Beginner’s Guide to Eco-Friendly Wine

Beginner’s Guide to Eco-Friendly Wine
Photo Credit To Laura Paul

Certified Sommelier, Court of Master Sommeliers, Ann Lin, shares the differences between eco-wines and what to look for at the shop.

The benefits of wine are becoming more well known with most information focusing on the antioxidant resveratrol (found in red wine) as being good for the heart. Some even say that red wine prevents tooth decay(1) and newer studies claim that a glass of red wine could equal an hour of exercise!(2) There are so many health benefits to drinking wine but not all wines are equal.

If you choose to drink wine because of the health benefits, there are a number of choices to factor into the final purchase such as the list below:

  • Region
  • Grape variety
  • Vintage
  • Disease treatment methods
  • Chemical fertilizers and pesticides or natural/organic
  • Soil preservation

Organic wines are produced from vines grown organically and no synthetic or chemically made products are used in the processing. There is a list of products authorised to use during the winemaking processes. Certification is a 3-5 year process.

Biodynamic wines are organic in addition to viticulture practices that are oriented by the moon cycles. There are four dates followed: leaf dates, flower dates, fruit dates and the root dates. The natural products used are made by the vineyard. The entire process is a type of micro-environment to get the correct, natural balance. Biodynamic wines can use naturally made chemicals during the wine making process, but in shorter duration to organic wines. There are fewer than 100 certified biodynamic vineyards.

Natural wine essentially has no meaning.
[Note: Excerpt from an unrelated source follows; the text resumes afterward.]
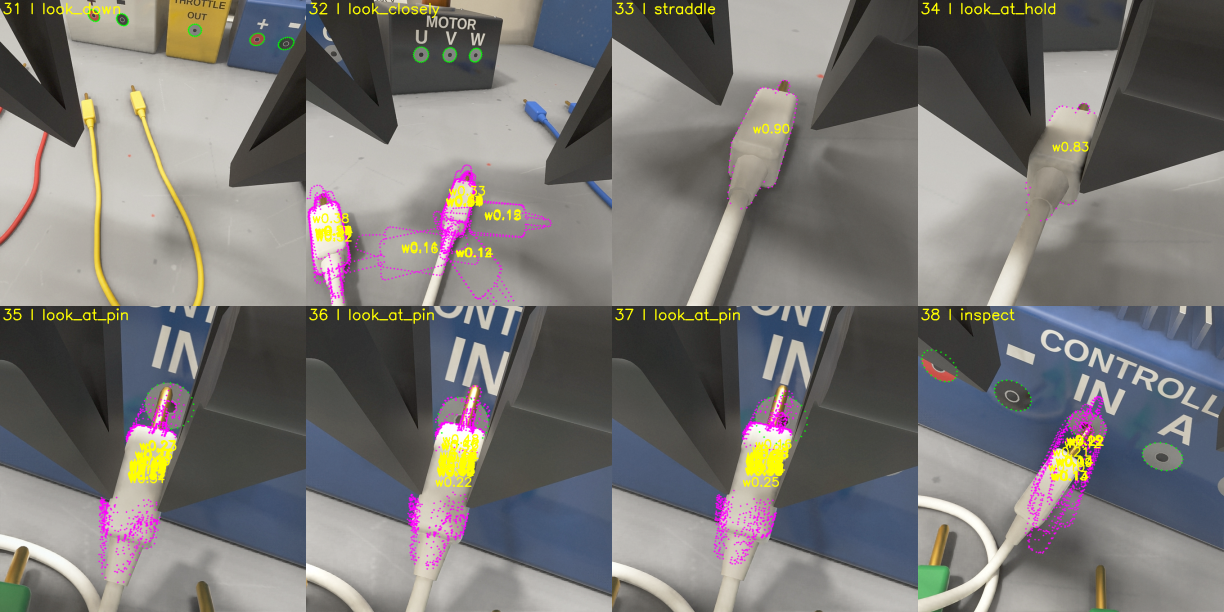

A ‘natural’ wine can be produced with heavily pesticide-laden grapes though many natural wine producers use less chemicals and will try to grow the vines as naturally as possible, but there is no guarantee.

Eco-friendly wine is a generic word for organic, biodynamic and natural where producers take care of the environment and sustainability.

Many wine buyers are more aware and concerned with sulfites. But according to the owner of WineBeast, an eco-friendly-focussed wine store in Wan Chai, HK, sulfites are not the enemy of the wine or human. It’s the quantity of the sulfites that matter.

“ Wine is just the middle product in the transformation of grape juice. When grape juice turns into something else, it naturally turns to vinegar, not wine. Wine is just the middle product that the human being has managed to keep as wine. If you don’t preserve a little bit your wine, it won’t stay wine for a long time. My personal favorite wine depends on the meal, the occasion and the person I am with. Wine is one of the rare occasions that you can allow yourself to have very diverse taste.”